The threading of slender catheters and stents through arteries to deliver treatments to the heart, the brain and elsewhere in the body has produced nothing short of a medical revolution.
But these delicate procedures require that patients be exposed to continuous radiation that can last up to an hour or more, sometimes causing skin injuries that, in rare cases, develop necrosis (tissue death), requiring skin grafts.
Now University at Buffalo researchers, working with an Amherst, N.Y., startup company called Esensors have developed a unique, real-time patient dose-tracking system, which lets physicians know when the accumulated radiation dose is approaching a dangerous threshold.
The system is designed to be used either as a retrofit with existing fluoroscopy machines or to be included in the design of new machines.

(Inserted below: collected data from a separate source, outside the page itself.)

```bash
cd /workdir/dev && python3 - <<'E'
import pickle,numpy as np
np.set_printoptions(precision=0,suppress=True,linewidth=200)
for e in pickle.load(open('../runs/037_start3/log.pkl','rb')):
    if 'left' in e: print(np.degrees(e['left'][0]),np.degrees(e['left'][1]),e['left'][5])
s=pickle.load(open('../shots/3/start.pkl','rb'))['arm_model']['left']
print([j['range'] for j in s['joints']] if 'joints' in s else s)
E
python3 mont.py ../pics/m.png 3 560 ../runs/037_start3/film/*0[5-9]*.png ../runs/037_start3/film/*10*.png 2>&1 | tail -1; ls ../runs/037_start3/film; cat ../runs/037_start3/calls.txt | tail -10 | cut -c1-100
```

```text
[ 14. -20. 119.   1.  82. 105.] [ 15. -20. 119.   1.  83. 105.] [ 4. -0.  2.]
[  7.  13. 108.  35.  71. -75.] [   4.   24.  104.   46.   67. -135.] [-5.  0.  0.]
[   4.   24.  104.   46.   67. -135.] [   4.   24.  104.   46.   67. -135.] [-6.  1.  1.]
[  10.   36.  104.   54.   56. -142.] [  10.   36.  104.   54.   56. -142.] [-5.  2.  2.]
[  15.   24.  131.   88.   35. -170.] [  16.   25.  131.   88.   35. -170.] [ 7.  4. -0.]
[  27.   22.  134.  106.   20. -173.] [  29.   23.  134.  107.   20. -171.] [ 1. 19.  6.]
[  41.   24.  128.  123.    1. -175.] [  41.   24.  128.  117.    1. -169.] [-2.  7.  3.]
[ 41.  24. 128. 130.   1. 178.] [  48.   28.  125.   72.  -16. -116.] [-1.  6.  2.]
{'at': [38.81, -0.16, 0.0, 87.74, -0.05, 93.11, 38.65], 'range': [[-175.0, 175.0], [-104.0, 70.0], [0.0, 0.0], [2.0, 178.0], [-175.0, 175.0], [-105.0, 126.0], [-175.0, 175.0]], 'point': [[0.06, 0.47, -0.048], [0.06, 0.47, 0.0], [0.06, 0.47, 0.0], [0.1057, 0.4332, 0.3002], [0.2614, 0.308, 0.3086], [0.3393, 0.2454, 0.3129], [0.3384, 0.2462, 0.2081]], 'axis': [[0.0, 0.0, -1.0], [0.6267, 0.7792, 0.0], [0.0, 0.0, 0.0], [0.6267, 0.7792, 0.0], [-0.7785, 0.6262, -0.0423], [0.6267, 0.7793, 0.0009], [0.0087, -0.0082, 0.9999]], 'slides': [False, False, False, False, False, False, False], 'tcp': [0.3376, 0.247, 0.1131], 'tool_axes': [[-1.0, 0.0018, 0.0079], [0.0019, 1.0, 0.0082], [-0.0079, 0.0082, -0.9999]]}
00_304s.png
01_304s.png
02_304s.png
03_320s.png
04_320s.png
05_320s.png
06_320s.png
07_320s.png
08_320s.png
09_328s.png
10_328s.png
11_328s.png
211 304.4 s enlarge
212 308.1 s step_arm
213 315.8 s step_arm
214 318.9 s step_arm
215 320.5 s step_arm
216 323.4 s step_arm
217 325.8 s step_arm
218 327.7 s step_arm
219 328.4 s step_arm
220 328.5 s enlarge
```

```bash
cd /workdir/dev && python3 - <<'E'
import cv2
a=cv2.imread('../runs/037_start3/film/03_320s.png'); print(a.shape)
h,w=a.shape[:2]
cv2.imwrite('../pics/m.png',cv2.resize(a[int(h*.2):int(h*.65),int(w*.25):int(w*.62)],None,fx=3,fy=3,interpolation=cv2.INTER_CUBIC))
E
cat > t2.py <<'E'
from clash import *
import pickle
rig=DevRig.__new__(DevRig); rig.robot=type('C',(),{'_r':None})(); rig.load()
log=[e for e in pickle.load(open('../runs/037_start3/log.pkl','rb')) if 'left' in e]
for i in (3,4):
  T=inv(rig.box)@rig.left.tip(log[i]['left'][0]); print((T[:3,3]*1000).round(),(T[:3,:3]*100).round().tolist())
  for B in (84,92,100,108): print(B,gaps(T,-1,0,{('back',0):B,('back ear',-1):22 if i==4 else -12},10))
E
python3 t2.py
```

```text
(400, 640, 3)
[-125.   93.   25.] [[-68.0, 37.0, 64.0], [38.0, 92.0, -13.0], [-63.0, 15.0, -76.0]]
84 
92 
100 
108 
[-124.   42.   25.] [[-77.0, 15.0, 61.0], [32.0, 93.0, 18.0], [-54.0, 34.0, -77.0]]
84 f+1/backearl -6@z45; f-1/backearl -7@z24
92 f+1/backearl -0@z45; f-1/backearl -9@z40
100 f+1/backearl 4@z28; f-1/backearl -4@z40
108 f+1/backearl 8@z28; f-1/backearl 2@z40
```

Funded by grants totaling $814,000 from the U.S. Food and Drug Administration under the Small Business Innovation and Research program, the team of researchers is completing a prototype that will be clinically site-tested prior to commercialization.
"Our system provides complete tracking of actual radiation levels on the skin, providing both instantaneous dose rate, as well as cumulative exposure," explained Daniel Bednarek, Ph.D., UB project director, researcher at UB's Toshiba Stroke Research Center, professor of radiology and research associate professor of neurosurgery and biophysics in the School of Medicine and Biomedical Sciences.
Development of the system was spurred by a growing concern among physicians and by advisories issued by the Food and Drug Administration's Center for Devices and Radiological Health warning of occasional, but severe, radiation-induced skin injuries during prolonged, fluoroscopically guided invasive procedures.
"It can take a long time to insert a catheter into the brain and perform a complicated endovascular treatment, for example," explained Bednarek, also an adjunct professor in the Department of Physics in UB's College of Arts and Sciences. "Patients undergoing such procedures sometimes develop erythema – redness – hair loss or even skin necrosis in the exposed area."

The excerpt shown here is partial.